I also made some kind of gentle power on for the pump resembling PWM.

void pwm_pump_on() {

      lcd.setBacklight(LOW);              //save some energy
      digitalWrite(pumpPin, LOW); //turn the pump on
      delay(15);
      digitalWrite(pumpPin, HIGH); //turn the pump off
      delay(3);
      digitalWrite(pumpPin, LOW); //turn the pump on
      delay(20);
      digitalWrite(pumpPin, HIGH); //turn the pump off
      delay(3);
      digitalWrite(pumpPin, LOW); //turn the pump on
      delay(30);
      digitalWrite(pumpPin, HIGH); //turn the pump off
      delay(3);
      digitalWrite(pumpPin, LOW); //turn the pump on
      delay(40);
      digitalWrite(pumpPin, HIGH); //turn the pump off
      delay(3);
      digitalWrite(pumpPin, LOW); //turn the pump on
      delay(50);
      digitalWrite(pumpPin, HIGH); //turn the pump off
      delay(3);
      digitalWrite(pumpPin, LOW); //turn the pump on
      delay(60);
      digitalWrite(pumpPin, HIGH); //turn the pump off
      delay(3);
      digitalWrite(pumpPin, LOW); //turn the pump on
      delay(75);
      digitalWrite(pumpPin, HIGH); //turn the pump off
      delay(3);
      digitalWrite(pumpPin, LOW); //turn the pump on
      delay(100);
      digitalWrite(pumpPin, HIGH); //turn the pump off
      delay(3);
      digitalWrite(pumpPin, LOW); //turn the pump on
      delay(200);
      digitalWrite(pumpPin, HIGH); //turn the pump off
      delay(2);
      digitalWrite(pumpPin, LOW); //turn the pump on
      delay(300);
      digitalWrite(pumpPin, HIGH); //turn the pump off
      delay(1);
      digitalWrite(pumpPin, LOW); //turn the pump on
      lcd.setBacklight(HIGH);

}

It appears that 5ms delay is enough to close the relay, but with 3ms it stays open. I know the coding is awful but this is what I used and it works.
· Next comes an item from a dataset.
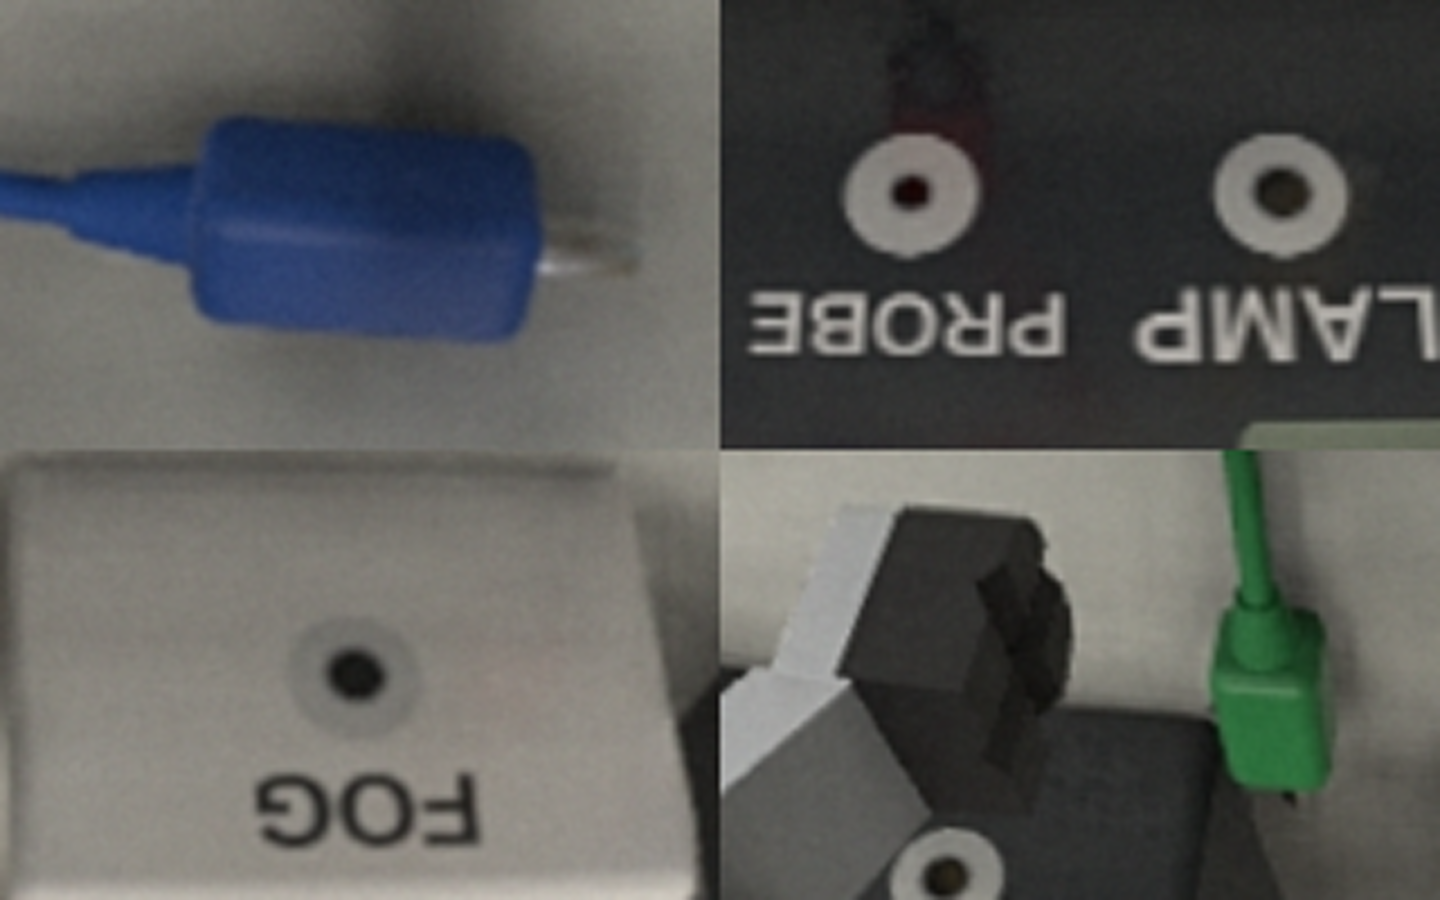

A big problem: Put those 10mF caps on the 5V line, and as CrossRoads says, you need a diode across the regulator Input/Output to prevent the regulator from being damaged by having voltage on the Output when there is less voltage present on the Input.

Do you see the problem? Now the 10mF caps are simply being dumped back into the power supplying the pump.

Better:

Main voltage
Diode
10mF caps
Arduino unregulated voltage input

Then when the pump drags down the power supply voltage, the diode prevents the 10mF caps from being discharged there, while they continue to supply voltage for a short time to the Arduino's voltage regulator.

Yes, polymorph, this is what I did using a shotky diode.